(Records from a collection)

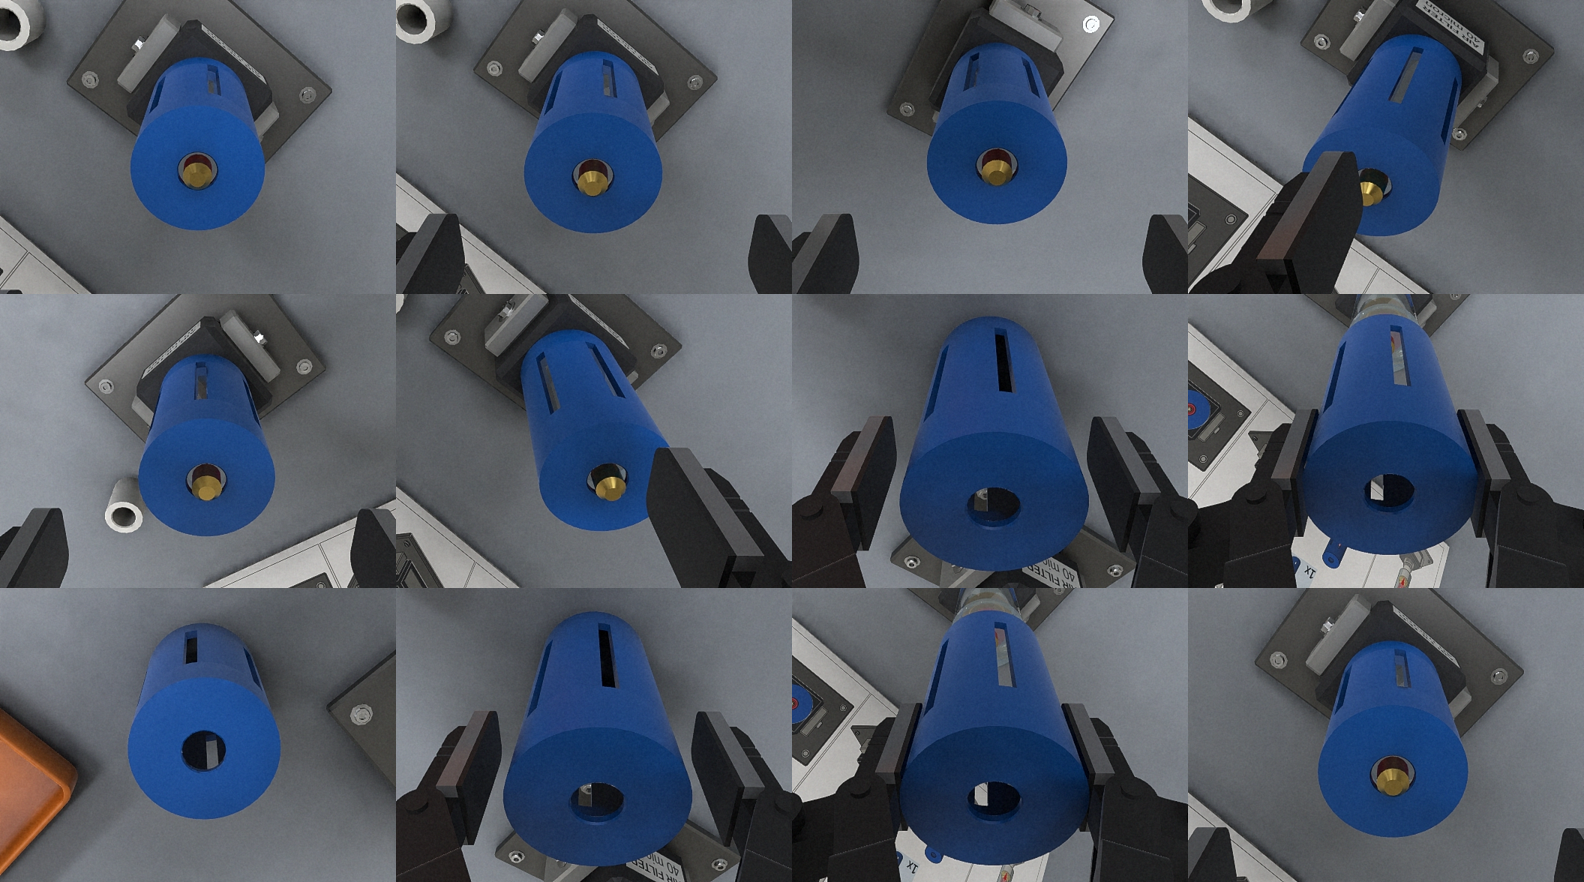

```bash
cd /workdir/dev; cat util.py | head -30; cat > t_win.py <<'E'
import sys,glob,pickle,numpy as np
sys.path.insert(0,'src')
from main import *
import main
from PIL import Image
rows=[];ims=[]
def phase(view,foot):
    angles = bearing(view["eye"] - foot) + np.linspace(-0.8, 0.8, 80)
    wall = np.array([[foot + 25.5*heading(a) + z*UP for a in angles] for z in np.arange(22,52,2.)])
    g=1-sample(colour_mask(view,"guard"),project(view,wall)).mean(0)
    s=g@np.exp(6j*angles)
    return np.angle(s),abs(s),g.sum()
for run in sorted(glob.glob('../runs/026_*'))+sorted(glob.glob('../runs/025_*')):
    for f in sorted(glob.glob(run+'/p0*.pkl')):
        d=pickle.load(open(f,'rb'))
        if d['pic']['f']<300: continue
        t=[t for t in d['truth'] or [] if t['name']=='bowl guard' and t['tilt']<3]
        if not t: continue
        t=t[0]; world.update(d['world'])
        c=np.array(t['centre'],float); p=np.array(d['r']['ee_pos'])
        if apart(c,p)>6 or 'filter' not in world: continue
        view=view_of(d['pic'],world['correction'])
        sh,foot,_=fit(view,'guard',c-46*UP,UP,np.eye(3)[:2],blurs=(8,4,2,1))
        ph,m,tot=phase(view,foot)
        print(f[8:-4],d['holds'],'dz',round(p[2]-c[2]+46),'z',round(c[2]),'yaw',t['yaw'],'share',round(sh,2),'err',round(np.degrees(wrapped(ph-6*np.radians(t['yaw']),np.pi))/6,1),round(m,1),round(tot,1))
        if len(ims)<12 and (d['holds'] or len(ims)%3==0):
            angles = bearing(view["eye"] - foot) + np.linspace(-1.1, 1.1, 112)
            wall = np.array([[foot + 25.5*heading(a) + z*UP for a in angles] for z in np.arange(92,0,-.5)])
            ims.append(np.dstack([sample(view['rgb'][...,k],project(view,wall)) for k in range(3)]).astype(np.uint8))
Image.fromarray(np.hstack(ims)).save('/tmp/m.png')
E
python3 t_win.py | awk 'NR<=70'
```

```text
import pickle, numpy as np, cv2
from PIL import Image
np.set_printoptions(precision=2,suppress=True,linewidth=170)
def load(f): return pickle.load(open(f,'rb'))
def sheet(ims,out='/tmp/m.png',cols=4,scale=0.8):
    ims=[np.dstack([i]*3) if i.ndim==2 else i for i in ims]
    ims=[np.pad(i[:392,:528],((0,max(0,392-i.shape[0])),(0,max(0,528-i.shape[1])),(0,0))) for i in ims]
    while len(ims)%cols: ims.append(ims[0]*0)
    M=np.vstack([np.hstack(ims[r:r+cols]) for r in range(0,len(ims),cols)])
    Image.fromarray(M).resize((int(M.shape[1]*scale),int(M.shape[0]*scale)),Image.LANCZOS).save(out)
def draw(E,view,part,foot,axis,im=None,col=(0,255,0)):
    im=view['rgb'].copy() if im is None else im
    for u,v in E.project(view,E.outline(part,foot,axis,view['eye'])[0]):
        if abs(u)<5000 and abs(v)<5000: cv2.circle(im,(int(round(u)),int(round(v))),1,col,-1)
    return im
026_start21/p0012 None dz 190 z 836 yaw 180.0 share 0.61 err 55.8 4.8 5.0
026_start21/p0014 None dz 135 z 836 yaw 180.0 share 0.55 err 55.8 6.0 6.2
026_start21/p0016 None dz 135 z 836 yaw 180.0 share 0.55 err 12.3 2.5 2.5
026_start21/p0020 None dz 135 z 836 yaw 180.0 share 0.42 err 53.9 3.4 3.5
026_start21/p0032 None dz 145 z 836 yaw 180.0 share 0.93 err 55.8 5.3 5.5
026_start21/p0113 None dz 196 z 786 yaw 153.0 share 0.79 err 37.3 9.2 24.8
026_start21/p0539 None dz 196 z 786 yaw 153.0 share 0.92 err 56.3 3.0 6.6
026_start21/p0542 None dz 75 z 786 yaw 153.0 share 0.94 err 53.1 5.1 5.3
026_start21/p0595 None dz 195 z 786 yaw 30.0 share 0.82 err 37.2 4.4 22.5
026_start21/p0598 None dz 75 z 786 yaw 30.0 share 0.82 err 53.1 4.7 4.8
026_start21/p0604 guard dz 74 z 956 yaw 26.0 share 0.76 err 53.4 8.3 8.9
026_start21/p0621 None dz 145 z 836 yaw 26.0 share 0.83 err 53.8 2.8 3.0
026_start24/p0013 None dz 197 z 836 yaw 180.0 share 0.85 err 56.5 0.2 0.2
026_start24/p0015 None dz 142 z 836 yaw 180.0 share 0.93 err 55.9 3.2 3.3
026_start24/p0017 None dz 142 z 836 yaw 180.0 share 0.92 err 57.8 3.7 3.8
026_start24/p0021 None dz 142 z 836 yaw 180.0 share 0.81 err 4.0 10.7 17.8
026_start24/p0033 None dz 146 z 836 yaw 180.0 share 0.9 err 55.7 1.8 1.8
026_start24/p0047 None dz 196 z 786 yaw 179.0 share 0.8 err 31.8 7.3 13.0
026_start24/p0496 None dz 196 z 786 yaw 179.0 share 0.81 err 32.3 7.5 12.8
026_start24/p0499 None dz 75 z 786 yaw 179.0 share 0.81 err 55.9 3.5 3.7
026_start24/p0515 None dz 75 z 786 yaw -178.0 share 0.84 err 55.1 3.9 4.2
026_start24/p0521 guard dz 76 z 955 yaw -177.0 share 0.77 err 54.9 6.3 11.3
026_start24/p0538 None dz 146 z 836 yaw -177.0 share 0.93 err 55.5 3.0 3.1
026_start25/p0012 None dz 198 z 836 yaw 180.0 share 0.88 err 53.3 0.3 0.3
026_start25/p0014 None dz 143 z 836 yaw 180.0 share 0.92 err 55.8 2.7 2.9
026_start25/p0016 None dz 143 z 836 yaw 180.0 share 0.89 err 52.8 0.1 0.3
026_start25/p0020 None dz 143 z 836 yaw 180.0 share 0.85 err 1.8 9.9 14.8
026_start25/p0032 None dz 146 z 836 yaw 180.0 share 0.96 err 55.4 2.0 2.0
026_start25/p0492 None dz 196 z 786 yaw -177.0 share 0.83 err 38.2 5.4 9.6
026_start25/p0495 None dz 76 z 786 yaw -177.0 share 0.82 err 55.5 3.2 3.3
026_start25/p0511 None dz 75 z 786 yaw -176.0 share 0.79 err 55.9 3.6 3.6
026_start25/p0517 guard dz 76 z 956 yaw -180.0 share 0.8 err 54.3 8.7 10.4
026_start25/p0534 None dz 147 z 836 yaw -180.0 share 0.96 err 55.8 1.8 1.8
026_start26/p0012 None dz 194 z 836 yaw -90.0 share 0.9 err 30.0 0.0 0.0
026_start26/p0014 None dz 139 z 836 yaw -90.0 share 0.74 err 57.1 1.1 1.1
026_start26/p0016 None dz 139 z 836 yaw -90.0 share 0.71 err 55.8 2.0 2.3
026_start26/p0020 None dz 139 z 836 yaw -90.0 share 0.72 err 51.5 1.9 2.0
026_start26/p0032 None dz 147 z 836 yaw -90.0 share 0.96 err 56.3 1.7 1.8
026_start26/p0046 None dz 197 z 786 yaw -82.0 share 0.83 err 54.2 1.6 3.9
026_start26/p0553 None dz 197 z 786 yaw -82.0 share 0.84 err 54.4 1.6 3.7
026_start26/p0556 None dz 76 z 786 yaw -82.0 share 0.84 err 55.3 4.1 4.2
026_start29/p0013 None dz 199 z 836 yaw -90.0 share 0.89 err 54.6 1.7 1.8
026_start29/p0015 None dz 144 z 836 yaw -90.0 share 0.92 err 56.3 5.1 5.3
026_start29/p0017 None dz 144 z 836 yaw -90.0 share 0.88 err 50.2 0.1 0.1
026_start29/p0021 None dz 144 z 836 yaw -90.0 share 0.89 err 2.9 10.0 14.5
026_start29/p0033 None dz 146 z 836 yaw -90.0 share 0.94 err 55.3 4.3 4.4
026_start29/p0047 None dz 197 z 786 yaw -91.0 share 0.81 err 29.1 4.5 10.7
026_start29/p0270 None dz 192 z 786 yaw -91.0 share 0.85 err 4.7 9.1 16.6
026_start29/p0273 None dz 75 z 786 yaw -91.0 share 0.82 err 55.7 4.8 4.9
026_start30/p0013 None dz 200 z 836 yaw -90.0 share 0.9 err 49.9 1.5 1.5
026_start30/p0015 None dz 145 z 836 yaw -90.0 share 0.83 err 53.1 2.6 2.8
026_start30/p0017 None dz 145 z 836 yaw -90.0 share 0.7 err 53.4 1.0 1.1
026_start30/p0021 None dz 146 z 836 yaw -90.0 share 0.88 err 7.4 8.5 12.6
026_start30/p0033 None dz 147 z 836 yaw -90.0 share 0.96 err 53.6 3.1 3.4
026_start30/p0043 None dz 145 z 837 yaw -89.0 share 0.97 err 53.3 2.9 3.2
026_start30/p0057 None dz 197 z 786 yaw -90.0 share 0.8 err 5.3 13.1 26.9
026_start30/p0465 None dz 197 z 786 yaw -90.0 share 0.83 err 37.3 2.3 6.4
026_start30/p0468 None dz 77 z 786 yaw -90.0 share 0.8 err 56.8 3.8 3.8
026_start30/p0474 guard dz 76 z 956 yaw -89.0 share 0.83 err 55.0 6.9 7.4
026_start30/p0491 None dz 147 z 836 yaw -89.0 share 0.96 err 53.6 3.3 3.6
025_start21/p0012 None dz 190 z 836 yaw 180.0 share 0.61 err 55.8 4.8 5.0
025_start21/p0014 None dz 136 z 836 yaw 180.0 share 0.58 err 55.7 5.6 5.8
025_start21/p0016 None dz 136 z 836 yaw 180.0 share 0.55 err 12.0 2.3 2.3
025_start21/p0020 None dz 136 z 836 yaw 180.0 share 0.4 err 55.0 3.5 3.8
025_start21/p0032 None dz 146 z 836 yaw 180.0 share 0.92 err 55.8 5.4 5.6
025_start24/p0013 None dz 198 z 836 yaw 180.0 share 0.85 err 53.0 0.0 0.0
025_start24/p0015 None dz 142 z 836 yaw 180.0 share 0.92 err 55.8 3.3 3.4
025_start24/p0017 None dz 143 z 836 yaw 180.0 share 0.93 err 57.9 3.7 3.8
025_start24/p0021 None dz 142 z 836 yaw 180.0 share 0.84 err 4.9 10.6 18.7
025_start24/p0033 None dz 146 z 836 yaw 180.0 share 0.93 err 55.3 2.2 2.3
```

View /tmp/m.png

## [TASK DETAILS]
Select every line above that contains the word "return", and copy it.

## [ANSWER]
    return np.angle(s),abs(s),g.sum()
def load(f): return pickle.load(open(f,'rb'))
    return im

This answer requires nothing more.